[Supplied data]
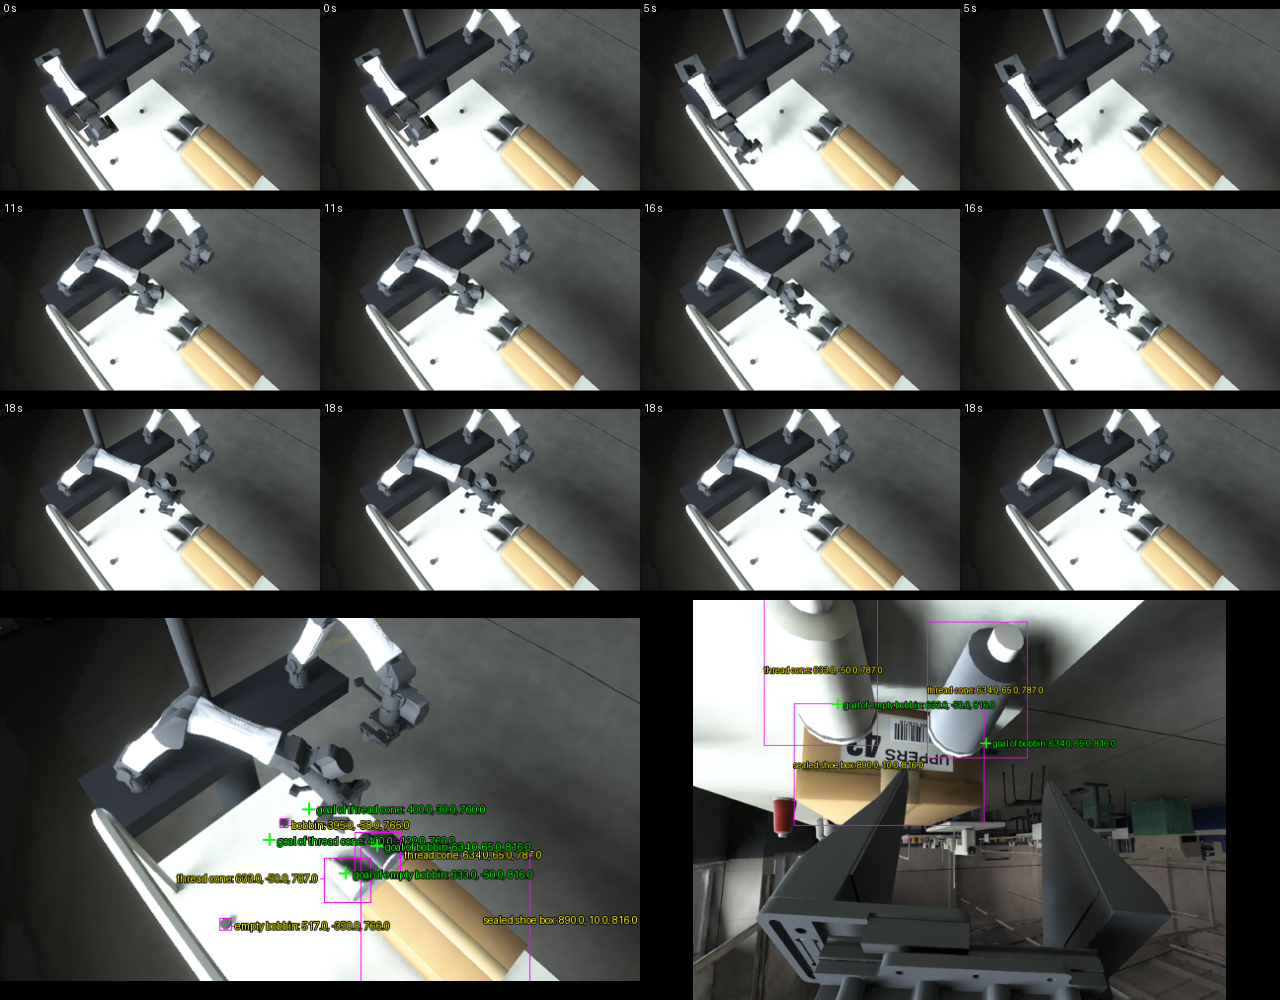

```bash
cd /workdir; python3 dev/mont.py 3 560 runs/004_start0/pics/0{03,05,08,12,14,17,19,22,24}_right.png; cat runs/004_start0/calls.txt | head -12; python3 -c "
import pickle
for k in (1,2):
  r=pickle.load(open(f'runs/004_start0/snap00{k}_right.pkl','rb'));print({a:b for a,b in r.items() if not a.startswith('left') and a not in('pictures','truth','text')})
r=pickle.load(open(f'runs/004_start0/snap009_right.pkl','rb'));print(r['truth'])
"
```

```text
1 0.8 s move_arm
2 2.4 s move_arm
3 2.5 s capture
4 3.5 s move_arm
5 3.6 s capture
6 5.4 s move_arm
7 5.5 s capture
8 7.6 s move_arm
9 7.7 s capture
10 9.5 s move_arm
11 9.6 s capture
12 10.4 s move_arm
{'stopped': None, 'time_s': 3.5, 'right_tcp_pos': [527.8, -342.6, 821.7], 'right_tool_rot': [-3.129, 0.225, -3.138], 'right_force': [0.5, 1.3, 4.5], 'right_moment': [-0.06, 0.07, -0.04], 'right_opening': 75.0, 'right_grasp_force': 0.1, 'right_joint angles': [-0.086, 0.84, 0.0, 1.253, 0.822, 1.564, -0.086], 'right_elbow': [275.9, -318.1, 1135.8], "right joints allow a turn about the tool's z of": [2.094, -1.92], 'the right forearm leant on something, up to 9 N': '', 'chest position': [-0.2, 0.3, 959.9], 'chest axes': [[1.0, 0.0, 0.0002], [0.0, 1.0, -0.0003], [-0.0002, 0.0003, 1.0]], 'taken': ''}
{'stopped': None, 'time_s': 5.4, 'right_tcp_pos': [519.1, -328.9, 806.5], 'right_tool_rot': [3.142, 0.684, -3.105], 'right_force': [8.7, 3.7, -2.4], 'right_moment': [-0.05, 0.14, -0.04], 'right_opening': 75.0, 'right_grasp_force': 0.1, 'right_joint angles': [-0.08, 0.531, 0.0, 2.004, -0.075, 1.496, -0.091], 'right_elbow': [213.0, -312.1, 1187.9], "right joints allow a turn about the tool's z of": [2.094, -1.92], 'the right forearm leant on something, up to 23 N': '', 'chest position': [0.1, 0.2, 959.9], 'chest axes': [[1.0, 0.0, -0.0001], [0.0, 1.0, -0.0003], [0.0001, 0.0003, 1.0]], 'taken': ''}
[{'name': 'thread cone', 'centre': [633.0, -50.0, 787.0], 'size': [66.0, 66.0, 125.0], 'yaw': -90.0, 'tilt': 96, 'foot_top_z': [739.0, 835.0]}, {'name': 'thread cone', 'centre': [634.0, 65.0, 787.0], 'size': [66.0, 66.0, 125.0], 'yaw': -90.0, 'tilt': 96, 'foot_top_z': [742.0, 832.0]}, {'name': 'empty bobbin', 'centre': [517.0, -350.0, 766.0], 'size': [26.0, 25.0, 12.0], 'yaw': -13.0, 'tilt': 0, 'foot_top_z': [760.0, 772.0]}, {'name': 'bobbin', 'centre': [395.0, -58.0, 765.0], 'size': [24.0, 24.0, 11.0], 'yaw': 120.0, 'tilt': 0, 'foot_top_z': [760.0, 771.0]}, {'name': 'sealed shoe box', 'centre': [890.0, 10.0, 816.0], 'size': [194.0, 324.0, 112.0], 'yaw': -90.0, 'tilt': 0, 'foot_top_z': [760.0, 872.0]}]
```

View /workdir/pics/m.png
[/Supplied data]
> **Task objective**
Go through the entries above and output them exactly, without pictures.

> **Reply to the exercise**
```bash
cd /workdir; python3 dev/mont.py 3 560 runs/004_start0/pics/0{03,05,08,12,14,17,19,22,24}_right.png; cat runs/004_start0/calls.txt | head -12; python3 -c "
import pickle
for k in (1,2):
  r=pickle.load(open(f'runs/004_start0/snap00{k}_right.pkl','rb'));print({a:b for a,b in r.items() if not a.startswith('left') and a not in('pictures','truth','text')})
r=pickle.load(open(f'runs/004_start0/snap009_right.pkl','rb'));print(r['truth'])
"
```

```text
1 0.8 s move_arm
2 2.4 s move_arm
3 2.5 s capture
4 3.5 s move_arm
5 3.6 s capture
6 5.4 s move_arm
7 5.5 s capture
8 7.6 s move_arm
9 7.7 s capture
10 9.5 s move_arm
11 9.6 s capture
12 10.4 s move_arm
{'stopped': None, 'time_s': 3.5, 'right_tcp_pos': [527.8, -342.6, 821.7], 'right_tool_rot': [-3.129, 0.225, -3.138], 'right_force': [0.5, 1.3, 4.5], 'right_moment': [-0.06, 0.07, -0.04], 'right_opening': 75.0, 'right_grasp_force': 0.1, 'right_joint angles': [-0.086, 0.84, 0.0, 1.253, 0.822, 1.564, -0.086], 'right_elbow': [275.9, -318.1, 1135.8], "right joints allow a turn about the tool's z of": [2.094, -1.92], 'the right forearm leant on something, up to 9 N': '', 'chest position': [-0.2, 0.3, 959.9], 'chest axes': [[1.0, 0.0, 0.0002], [0.0, 1.0, -0.0003], [-0.0002, 0.0003, 1.0]], 'taken': ''}
{'stopped': None, 'time_s': 5.4, 'right_tcp_pos': [519.1, -328.9, 806.5], 'right_tool_rot': [3.142, 0.684, -3.105], 'right_force': [8.7, 3.7, -2.4], 'right_moment': [-0.05, 0.14, -0.04], 'right_opening': 75.0, 'right_grasp_force': 0.1, 'right_joint angles': [-0.08, 0.531, 0.0, 2.004, -0.075, 1.496, -0.091], 'right_elbow': [213.0, -312.1, 1187.9], "right joints allow a turn about the tool's z of": [2.094, -1.92], 'the right forearm leant on something, up to 23 N': '', 'chest position': [0.1, 0.2, 959.9], 'chest axes': [[1.0, 0.0, -0.0001], [0.0, 1.0, -0.0003], [0.0001, 0.0003, 1.0]], 'taken': ''}
[{'name': 'thread cone', 'centre': [633.0, -50.0, 787.0], 'size': [66.0, 66.0, 125.0], 'yaw': -90.0, 'tilt': 96, 'foot_top_z': [739.0, 835.0]}, {'name': 'thread cone', 'centre': [634.0, 65.0, 787.0], 'size': [66.0, 66.0, 125.0], 'yaw': -90.0, 'tilt': 96, 'foot_top_z': [742.0, 832.0]}, {'name': 'empty bobbin', 'centre': [517.0, -350.0, 766.0], 'size': [26.0, 25.0, 12.0], 'yaw': -13.0, 'tilt': 0, 'foot_top_z': [760.0, 772.0]}, {'name': 'bobbin', 'centre': [395.0, -58.0, 765.0], 'size': [24.0, 24.0, 11.0], 'yaw': 120.0, 'tilt': 0, 'foot_top_z': [760.0, 771.0]}, {'name': 'sealed shoe box', 'centre': [890.0, 10.0, 816.0], 'size': [194.0, 324.0, 112.0], 'yaw': -90.0, 'tilt': 0, 'foot_top_z': [760.0, 872.0]}]
```

View /workdir/pics/m.png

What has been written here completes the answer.